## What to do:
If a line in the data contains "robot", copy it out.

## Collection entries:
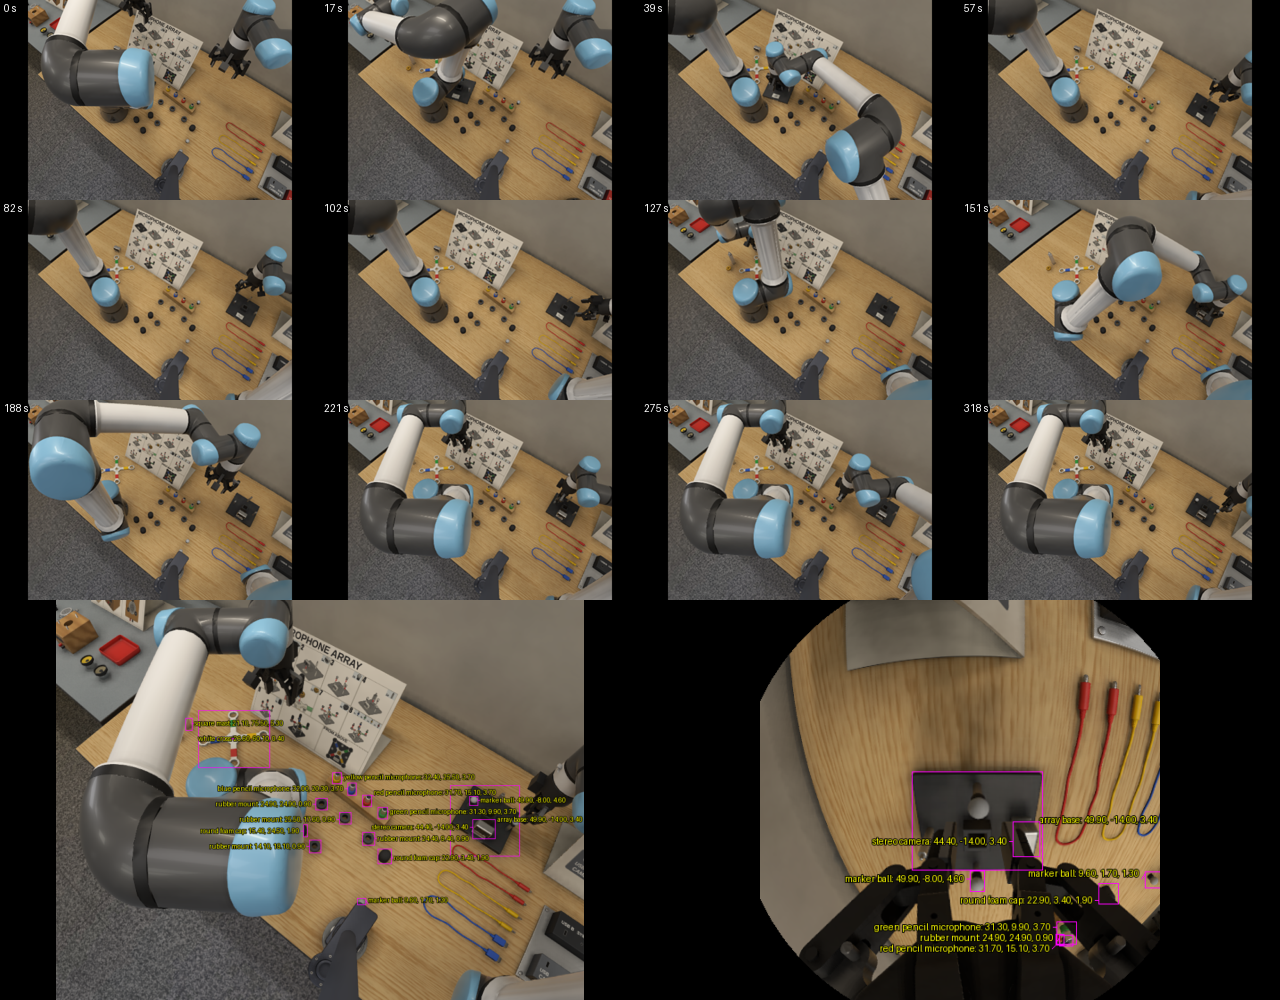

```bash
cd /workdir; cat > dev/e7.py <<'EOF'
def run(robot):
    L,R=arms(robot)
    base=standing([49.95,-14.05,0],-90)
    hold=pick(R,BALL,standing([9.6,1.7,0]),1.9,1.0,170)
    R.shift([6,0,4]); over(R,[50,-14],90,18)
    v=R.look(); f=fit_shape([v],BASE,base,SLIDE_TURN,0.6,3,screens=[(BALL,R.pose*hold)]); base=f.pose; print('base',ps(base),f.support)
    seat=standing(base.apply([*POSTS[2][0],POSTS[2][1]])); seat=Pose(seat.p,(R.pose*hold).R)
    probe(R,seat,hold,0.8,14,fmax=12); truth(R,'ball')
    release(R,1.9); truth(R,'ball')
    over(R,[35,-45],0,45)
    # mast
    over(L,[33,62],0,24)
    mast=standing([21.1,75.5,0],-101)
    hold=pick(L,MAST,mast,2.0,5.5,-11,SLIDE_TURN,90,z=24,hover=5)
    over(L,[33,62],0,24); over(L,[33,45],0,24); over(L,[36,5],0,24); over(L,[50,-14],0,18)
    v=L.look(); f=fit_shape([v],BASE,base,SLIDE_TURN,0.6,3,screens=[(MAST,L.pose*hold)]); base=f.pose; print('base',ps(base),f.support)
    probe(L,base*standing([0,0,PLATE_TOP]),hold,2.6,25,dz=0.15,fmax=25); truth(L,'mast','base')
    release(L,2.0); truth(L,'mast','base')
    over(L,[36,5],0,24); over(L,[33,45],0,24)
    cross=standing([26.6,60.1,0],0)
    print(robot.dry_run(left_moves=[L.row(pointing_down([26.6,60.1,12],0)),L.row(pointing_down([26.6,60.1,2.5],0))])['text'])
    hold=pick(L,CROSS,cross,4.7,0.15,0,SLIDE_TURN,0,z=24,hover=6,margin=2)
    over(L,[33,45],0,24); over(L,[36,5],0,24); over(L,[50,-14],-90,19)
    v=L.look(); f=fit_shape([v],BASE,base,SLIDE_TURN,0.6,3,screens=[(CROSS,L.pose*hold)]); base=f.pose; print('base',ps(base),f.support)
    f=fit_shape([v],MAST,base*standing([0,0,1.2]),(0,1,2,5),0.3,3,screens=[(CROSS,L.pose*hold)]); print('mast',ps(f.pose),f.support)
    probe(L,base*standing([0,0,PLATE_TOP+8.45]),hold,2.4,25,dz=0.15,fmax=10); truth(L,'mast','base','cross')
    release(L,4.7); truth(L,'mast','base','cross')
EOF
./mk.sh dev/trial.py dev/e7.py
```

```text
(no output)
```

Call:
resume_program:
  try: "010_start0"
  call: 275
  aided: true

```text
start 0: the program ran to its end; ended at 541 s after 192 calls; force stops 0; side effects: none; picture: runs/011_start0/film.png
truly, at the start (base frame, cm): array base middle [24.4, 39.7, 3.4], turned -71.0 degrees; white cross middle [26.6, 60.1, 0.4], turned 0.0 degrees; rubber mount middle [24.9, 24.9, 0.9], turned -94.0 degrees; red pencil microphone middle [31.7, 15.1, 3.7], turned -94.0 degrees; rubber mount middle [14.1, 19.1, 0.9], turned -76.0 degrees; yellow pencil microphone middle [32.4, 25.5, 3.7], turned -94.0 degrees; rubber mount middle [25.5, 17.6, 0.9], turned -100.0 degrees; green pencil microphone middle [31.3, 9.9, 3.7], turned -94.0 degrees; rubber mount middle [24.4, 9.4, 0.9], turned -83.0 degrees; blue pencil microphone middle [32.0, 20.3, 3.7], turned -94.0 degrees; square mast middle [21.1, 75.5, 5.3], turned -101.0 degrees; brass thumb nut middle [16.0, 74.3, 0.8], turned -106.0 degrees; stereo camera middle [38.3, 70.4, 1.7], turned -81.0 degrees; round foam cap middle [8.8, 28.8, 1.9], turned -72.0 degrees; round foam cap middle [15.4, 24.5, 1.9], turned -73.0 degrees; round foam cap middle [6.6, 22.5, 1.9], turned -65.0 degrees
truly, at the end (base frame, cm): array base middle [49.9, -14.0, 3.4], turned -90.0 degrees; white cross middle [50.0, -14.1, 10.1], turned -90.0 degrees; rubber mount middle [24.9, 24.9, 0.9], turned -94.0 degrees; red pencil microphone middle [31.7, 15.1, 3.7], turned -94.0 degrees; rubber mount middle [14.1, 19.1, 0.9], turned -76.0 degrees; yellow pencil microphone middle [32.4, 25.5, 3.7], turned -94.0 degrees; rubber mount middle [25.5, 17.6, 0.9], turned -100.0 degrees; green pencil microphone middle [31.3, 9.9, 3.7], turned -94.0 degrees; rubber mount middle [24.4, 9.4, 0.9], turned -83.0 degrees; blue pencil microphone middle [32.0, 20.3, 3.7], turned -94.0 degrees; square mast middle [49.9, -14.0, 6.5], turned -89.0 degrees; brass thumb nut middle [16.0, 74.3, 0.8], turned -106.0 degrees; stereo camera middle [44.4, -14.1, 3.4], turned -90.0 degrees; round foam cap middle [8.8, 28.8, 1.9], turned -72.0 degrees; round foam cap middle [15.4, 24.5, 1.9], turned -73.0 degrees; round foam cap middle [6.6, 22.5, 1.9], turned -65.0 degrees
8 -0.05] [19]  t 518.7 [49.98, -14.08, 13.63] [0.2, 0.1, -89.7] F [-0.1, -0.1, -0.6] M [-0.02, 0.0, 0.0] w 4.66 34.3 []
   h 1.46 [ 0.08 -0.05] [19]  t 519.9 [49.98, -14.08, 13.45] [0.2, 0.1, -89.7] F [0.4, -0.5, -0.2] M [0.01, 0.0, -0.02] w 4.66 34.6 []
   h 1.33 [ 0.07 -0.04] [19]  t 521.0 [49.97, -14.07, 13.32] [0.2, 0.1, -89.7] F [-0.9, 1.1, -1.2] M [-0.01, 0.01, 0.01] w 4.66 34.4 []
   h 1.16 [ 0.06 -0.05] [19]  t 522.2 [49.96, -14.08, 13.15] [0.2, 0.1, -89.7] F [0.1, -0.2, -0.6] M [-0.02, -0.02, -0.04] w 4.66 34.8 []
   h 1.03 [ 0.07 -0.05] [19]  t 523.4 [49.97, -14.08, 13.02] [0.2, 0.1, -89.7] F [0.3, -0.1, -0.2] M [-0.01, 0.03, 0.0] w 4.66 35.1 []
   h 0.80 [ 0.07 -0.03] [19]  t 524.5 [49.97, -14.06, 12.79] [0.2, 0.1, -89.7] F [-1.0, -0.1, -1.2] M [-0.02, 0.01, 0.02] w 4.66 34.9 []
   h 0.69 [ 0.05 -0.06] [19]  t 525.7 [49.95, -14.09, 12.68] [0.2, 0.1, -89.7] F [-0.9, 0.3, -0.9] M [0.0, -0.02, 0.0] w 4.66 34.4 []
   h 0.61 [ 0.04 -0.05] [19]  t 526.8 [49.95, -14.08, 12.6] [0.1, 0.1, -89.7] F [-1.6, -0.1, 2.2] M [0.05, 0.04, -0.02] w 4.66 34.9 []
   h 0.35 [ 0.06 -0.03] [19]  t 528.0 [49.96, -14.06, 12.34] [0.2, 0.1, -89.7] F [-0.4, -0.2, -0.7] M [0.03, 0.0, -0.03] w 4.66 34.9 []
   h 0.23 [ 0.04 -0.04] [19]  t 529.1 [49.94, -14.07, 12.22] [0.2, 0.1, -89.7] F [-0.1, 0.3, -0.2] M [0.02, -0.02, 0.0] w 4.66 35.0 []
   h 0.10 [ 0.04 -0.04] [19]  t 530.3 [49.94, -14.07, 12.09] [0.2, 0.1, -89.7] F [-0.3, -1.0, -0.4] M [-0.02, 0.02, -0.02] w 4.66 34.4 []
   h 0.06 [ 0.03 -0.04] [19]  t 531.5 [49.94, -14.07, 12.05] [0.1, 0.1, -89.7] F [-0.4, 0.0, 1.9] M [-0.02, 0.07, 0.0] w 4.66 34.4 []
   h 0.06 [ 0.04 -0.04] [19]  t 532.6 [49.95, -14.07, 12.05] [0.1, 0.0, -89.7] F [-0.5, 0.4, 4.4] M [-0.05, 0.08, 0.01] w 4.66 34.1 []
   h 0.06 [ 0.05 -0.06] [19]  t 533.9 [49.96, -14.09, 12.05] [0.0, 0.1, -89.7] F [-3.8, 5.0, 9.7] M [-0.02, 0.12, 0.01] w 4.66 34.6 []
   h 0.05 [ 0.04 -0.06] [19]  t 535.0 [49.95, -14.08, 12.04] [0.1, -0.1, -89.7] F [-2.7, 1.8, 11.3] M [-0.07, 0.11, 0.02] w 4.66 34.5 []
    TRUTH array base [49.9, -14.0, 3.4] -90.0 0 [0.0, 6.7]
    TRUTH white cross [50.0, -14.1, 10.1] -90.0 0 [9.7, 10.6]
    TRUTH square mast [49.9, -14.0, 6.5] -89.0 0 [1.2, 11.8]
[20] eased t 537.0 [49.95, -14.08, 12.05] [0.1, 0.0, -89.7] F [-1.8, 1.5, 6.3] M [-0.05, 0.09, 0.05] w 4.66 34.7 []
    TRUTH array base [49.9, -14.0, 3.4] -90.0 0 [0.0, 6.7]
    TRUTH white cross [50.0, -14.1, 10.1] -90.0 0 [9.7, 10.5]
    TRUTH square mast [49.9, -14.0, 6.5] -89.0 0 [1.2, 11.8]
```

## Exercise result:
def run(robot):
    L,R=arms(robot)
    print(robot.dry_run(left_moves=[L.row(pointing_down([26.6,60.1,12],0)),L.row(pointing_down([26.6,60.1,2.5],0))])['text'])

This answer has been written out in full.